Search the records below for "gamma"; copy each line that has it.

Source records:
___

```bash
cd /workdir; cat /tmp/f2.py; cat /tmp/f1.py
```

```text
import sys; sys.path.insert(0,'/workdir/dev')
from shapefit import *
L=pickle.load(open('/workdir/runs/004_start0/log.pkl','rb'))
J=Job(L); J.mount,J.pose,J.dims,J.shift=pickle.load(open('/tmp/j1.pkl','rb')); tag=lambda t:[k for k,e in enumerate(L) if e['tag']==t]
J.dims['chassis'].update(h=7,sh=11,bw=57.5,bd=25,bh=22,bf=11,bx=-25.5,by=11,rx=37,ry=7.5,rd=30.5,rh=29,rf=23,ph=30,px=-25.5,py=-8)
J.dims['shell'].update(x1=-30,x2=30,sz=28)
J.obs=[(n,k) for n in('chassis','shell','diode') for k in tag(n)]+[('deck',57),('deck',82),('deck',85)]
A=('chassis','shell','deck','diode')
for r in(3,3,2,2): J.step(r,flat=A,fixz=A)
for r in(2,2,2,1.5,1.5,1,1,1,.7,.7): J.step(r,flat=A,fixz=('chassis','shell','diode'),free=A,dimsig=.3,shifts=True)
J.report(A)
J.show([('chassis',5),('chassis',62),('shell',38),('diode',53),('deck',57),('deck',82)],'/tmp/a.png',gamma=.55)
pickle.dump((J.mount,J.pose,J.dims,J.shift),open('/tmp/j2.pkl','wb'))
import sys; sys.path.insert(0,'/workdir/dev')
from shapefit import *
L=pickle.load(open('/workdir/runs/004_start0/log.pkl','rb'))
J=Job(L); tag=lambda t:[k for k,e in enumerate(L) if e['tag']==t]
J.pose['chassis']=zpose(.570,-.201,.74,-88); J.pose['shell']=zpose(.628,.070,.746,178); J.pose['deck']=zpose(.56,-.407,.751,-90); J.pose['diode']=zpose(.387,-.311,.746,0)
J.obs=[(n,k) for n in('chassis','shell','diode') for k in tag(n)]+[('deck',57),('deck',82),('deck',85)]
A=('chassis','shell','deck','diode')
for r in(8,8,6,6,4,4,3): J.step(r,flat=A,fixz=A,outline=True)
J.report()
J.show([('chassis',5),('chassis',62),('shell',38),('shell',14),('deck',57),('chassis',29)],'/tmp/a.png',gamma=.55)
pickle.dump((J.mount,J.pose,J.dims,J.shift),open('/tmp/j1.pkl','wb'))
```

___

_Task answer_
J.show([('chassis',5),('chassis',62),('shell',38),('diode',53),('deck',57),('deck',82)],'/tmp/a.png',gamma=.55)
J.show([('chassis',5),('chassis',62),('shell',38),('shell',14),('deck',57),('chassis',29)],'/tmp/a.png',gamma=.55)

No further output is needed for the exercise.